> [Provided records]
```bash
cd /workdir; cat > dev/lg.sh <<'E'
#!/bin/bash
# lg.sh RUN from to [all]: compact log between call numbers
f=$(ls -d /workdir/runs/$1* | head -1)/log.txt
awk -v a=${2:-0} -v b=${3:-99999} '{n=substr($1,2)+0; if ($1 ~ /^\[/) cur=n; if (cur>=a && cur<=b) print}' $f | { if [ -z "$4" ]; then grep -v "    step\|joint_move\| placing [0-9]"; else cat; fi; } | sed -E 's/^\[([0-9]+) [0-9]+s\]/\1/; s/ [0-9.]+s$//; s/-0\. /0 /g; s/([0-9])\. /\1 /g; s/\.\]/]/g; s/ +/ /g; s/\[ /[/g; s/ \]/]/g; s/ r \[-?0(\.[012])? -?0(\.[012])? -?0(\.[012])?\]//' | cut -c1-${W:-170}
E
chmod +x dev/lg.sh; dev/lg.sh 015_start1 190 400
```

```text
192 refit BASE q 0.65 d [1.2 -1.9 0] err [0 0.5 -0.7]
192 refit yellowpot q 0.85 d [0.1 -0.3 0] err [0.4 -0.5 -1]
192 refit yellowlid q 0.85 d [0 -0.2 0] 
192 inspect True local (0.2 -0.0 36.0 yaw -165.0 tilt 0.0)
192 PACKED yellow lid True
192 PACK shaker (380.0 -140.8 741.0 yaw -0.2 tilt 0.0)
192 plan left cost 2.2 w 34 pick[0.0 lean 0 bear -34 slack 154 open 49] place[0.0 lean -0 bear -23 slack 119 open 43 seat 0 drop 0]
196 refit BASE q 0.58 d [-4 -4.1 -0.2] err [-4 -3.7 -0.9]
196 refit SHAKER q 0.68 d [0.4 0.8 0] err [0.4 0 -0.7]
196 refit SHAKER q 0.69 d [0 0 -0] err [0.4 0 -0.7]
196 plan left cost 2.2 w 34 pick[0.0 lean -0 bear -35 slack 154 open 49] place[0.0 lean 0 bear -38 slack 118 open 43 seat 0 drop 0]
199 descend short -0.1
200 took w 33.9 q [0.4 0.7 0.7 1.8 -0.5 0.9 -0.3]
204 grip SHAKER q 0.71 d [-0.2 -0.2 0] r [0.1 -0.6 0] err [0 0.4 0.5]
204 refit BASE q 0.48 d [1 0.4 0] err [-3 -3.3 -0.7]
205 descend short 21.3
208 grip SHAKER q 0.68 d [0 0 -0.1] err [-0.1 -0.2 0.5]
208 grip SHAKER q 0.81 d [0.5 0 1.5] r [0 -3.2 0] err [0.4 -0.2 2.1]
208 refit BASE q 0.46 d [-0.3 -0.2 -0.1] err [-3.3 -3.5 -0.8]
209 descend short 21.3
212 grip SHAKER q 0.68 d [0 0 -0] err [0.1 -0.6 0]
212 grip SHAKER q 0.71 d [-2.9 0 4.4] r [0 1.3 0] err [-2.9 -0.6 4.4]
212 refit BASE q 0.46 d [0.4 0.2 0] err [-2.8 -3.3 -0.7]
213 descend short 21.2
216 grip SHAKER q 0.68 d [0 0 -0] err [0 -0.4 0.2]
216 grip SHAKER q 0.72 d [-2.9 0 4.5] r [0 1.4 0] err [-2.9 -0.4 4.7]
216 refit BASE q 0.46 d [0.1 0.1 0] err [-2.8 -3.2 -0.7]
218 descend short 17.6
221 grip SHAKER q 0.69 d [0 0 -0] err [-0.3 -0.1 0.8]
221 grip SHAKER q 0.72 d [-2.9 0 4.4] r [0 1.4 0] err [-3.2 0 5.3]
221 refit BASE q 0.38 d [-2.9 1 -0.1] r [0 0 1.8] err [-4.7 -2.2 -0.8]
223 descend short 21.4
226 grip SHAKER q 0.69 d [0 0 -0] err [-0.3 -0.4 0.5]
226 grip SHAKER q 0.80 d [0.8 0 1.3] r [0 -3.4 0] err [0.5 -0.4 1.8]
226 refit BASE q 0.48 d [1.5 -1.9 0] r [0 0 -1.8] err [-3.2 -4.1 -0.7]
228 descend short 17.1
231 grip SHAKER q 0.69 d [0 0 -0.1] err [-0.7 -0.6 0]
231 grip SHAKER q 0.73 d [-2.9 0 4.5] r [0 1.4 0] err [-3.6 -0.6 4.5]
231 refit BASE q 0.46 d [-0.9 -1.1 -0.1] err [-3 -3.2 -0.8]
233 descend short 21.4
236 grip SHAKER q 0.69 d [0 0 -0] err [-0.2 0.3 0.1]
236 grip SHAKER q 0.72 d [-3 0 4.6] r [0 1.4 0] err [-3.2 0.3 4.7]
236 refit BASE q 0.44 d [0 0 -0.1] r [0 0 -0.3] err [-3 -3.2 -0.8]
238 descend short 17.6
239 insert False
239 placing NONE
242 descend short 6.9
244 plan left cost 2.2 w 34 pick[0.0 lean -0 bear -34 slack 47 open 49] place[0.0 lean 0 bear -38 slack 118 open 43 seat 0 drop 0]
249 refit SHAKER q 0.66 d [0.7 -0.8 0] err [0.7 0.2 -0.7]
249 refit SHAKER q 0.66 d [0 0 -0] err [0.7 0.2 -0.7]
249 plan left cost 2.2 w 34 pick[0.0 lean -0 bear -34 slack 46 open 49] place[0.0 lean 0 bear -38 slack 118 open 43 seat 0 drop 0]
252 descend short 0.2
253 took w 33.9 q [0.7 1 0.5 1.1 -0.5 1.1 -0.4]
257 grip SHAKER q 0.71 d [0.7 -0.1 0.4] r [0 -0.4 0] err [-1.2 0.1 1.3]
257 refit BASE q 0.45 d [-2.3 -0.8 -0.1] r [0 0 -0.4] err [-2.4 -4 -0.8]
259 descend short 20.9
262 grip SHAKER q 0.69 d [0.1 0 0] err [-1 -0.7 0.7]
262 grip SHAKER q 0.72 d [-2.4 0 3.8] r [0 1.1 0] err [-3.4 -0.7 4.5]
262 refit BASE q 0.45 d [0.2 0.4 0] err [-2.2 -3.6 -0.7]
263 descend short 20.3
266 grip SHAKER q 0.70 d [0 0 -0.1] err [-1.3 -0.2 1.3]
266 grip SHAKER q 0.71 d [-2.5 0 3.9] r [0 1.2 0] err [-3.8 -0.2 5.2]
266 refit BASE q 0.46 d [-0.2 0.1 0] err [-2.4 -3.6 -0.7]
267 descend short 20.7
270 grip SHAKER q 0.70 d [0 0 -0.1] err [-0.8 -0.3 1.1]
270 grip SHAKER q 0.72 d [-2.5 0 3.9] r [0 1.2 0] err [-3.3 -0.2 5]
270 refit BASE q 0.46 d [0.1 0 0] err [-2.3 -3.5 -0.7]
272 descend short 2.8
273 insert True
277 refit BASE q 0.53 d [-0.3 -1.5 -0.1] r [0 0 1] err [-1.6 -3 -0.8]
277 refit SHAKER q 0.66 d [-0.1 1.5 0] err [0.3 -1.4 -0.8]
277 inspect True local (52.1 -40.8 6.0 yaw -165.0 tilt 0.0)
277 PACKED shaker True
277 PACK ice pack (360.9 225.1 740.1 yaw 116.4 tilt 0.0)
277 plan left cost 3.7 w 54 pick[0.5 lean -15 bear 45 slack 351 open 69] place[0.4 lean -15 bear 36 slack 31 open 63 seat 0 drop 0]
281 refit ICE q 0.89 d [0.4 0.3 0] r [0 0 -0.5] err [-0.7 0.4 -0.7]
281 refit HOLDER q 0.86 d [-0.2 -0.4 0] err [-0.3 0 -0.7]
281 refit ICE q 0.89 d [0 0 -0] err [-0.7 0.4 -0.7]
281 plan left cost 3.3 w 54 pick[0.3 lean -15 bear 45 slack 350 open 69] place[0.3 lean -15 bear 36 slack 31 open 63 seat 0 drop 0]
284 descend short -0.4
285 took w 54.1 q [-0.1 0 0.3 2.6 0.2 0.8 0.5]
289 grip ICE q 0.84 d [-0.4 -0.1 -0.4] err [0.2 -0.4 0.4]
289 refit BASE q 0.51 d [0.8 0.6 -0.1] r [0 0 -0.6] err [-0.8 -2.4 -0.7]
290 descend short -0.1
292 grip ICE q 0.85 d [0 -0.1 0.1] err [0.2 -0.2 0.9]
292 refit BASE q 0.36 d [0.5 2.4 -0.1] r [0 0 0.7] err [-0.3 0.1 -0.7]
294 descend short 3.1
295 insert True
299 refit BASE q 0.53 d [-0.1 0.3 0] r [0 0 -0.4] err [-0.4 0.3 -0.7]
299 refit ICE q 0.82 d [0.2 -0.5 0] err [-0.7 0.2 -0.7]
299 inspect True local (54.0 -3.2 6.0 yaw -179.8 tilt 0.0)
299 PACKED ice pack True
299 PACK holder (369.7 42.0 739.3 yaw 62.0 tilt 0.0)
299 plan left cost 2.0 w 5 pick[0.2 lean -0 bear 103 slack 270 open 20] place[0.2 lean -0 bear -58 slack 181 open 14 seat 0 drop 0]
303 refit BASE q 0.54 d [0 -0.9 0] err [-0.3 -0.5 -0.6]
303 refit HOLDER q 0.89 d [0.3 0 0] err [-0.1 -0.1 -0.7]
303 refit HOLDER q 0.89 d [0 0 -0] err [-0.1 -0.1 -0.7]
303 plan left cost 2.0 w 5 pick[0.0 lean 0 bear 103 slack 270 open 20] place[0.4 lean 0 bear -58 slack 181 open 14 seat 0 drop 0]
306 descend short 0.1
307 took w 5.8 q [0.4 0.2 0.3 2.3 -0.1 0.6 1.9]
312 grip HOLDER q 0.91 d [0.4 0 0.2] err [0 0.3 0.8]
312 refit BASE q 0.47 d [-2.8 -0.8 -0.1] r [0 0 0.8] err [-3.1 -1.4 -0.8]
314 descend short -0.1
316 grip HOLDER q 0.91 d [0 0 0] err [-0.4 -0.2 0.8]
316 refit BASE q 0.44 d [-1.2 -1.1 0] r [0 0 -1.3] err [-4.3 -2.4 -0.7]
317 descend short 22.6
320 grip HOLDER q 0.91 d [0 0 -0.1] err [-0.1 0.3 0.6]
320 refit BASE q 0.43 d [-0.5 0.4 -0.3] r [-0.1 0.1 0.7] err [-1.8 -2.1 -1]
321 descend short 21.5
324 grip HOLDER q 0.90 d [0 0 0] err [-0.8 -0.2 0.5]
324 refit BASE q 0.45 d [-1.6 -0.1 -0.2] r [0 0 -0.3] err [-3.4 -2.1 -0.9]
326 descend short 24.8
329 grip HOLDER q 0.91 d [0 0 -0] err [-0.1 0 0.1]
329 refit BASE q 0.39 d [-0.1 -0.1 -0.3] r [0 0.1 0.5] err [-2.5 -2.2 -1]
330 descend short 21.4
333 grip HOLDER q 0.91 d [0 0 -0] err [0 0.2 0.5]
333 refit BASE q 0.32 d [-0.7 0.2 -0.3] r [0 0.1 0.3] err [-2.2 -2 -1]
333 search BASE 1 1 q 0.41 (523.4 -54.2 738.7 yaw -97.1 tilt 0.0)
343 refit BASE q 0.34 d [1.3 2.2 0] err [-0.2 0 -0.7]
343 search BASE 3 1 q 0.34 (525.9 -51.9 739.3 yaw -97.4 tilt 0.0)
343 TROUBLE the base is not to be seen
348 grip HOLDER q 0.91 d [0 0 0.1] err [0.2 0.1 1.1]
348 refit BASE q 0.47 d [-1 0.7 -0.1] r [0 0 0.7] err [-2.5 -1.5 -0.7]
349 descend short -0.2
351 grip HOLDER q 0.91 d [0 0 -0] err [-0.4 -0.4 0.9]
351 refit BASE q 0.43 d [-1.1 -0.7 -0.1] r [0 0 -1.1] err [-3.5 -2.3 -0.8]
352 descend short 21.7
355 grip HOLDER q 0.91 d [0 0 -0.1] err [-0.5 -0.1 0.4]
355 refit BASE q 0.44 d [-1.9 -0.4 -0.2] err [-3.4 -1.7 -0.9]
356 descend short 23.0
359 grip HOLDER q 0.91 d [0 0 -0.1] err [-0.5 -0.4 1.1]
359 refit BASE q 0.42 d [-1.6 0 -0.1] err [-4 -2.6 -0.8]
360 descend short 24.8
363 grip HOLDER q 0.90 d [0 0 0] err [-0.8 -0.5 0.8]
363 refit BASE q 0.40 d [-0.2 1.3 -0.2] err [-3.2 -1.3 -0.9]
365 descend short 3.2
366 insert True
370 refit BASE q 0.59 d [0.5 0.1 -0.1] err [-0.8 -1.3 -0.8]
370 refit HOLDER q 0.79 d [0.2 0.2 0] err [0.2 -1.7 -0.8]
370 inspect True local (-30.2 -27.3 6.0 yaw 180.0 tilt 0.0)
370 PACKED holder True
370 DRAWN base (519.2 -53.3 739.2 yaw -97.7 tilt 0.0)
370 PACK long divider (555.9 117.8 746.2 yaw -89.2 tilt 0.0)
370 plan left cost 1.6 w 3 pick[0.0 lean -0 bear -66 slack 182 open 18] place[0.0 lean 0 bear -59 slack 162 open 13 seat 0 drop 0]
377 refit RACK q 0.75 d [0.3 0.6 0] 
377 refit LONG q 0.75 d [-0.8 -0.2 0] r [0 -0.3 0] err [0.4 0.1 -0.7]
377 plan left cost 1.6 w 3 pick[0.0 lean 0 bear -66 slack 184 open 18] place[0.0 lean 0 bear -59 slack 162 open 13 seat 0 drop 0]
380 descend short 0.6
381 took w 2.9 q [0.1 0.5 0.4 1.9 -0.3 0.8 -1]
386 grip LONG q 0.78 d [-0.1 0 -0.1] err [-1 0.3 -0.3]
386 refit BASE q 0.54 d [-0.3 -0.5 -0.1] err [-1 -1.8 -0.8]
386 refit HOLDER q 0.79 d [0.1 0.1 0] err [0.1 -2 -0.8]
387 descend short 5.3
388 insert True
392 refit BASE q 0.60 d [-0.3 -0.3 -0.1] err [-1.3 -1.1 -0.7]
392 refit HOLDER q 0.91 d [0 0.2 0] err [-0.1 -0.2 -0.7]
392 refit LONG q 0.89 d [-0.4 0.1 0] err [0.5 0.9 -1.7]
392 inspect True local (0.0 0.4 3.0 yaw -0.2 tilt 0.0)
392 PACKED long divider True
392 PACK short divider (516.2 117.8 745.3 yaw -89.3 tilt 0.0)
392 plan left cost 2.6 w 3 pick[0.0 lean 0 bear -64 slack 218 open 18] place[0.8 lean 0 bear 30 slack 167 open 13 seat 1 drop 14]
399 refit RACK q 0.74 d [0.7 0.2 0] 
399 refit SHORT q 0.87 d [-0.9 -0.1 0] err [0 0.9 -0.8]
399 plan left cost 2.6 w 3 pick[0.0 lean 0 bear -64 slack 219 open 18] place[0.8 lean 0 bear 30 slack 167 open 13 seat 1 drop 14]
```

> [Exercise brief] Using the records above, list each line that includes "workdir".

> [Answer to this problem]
cd /workdir; cat > dev/lg.sh <<'E'
f=$(ls -d /workdir/runs/$1* | head -1)/log.txt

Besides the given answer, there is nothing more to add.